ME: You don’t *have* to talk during sex
“Your keys are over THERE.”
– Wow. You have eagle eyes!
“Yup. My vision is 20/20.”
– No. I mean they’re small, beady & kinda close together.
I need better friends
Apparently when a couple tells you they’re pregnant with their 6th kid it’s not cool to yell “OMG DUDE GET OFF HER.”
Me: “Can I buy you a drink?”
Her: “I have a boyfriend.”
Me to barman: “A beer for me and a ‘I have a boyfriend’ for the lady.”
I autograph every hotel Bible I find with “Best wishes, JC”.

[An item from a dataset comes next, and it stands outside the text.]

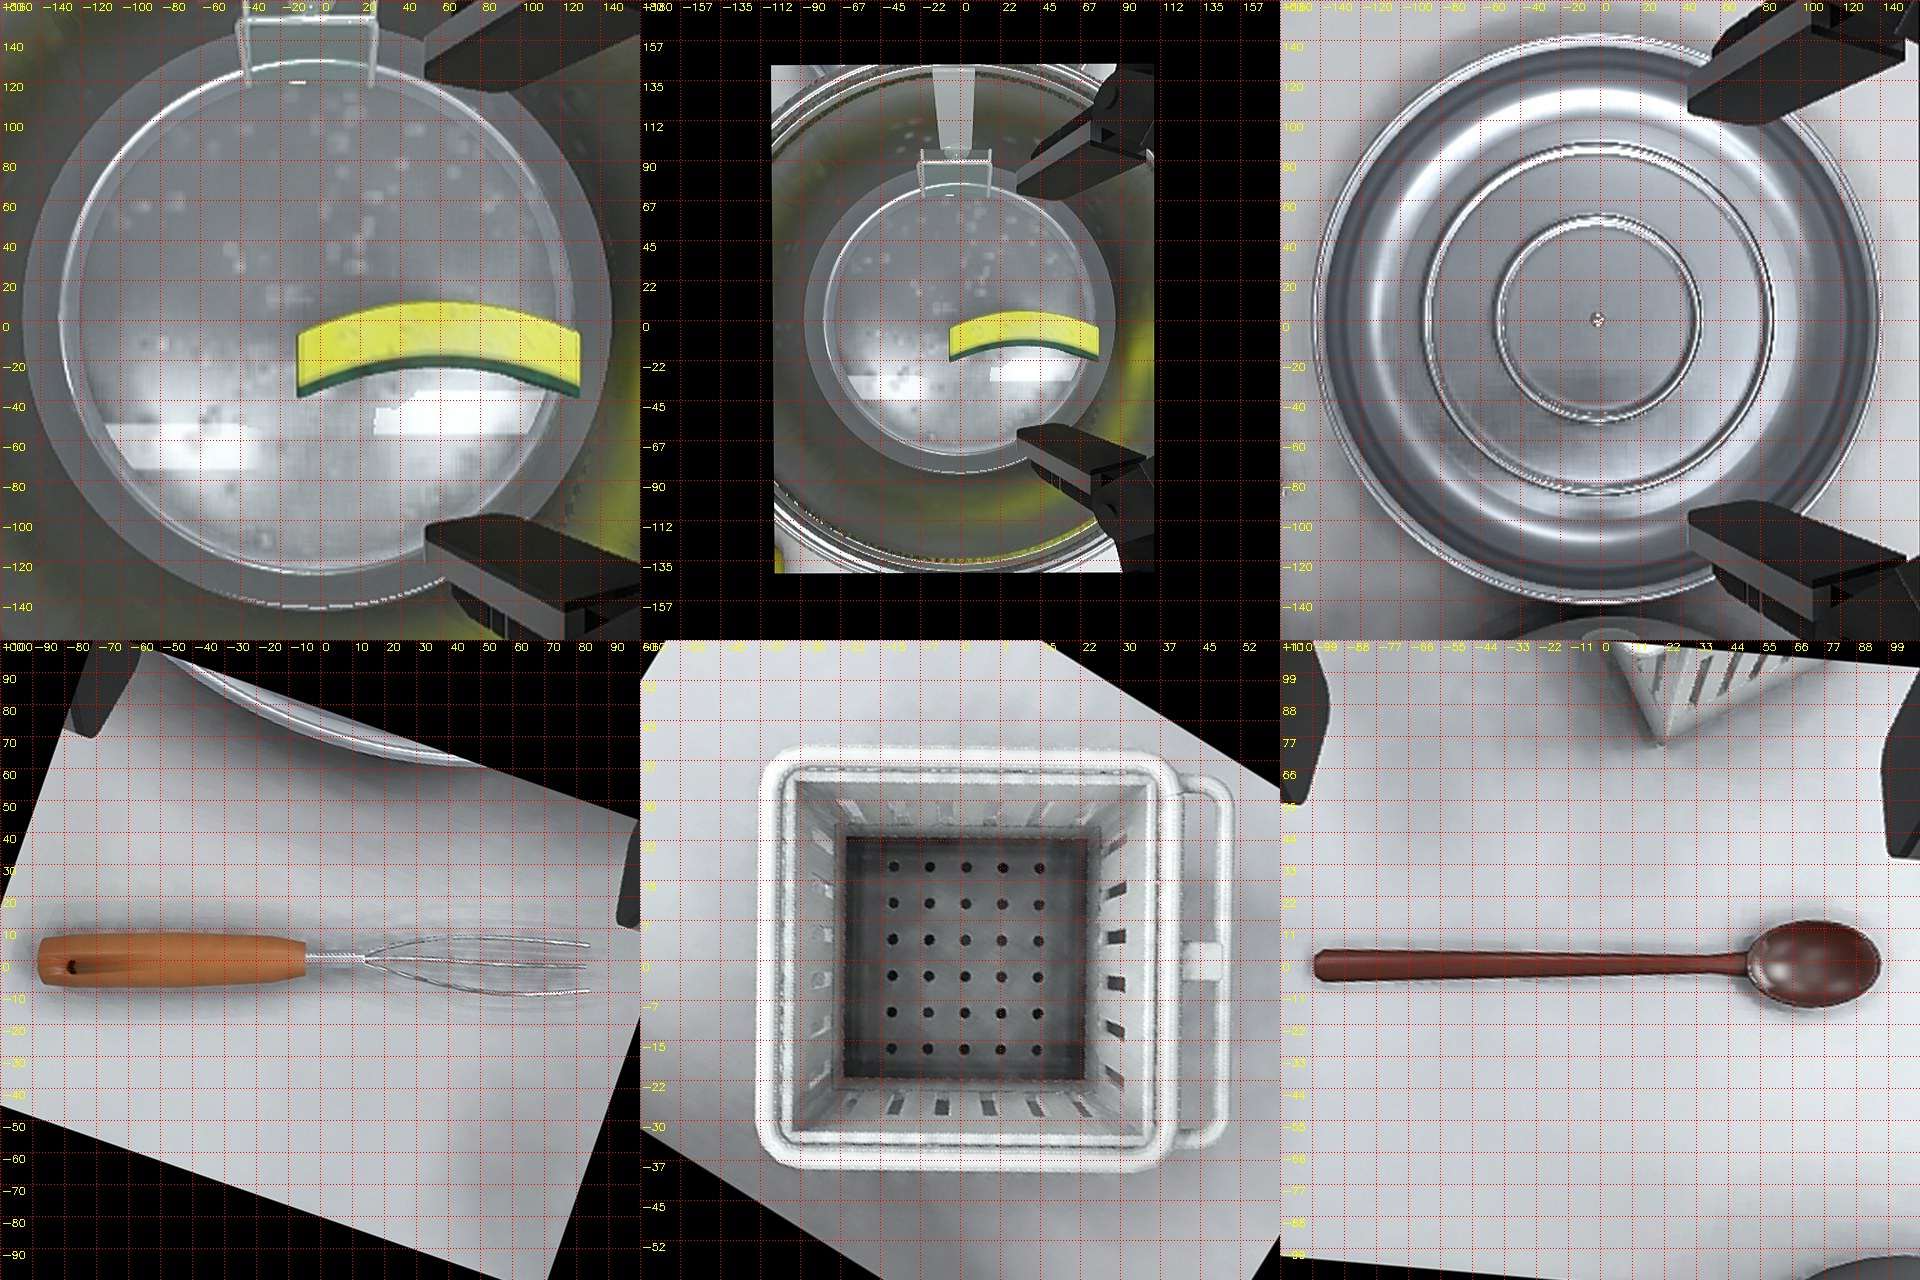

There used to be 9 planets, just like there used to be 9 members of Wu-Tang, but then ODB died so they had to kick Pluto out of the group.
klingon
*two claps*
klingoff
[movie date]
me: i snuck in some snacks
date: omg !!!!!
me: *holding ramen noodles* do u have any boiling water
Getting fat sucks
Just not as much as vegetables
[interrogation]
“How do u kno the deceased?”
I was his drug dealer.
“Louder for the tape?”
[leans in]
I was his rug feeler. Tested his rugs.
spelling bee judge: your word is respect
me: can you use it in…a song
spelling bee judge: nice try
I wouldn’t ask a woman if she was pregnant even if I was performing a sonogram on her and the baby waved.
Husband: Can you ever be serious?
Me *using candy corn as fangs* Yeth.
A wise man once said if you understand why pizza is round, placed in a square box, and eaten as a triangle you will also understand falling victim to reading a long meaningless tweet and then share it in hopes of making someone else a victim of the tweeters cruel game.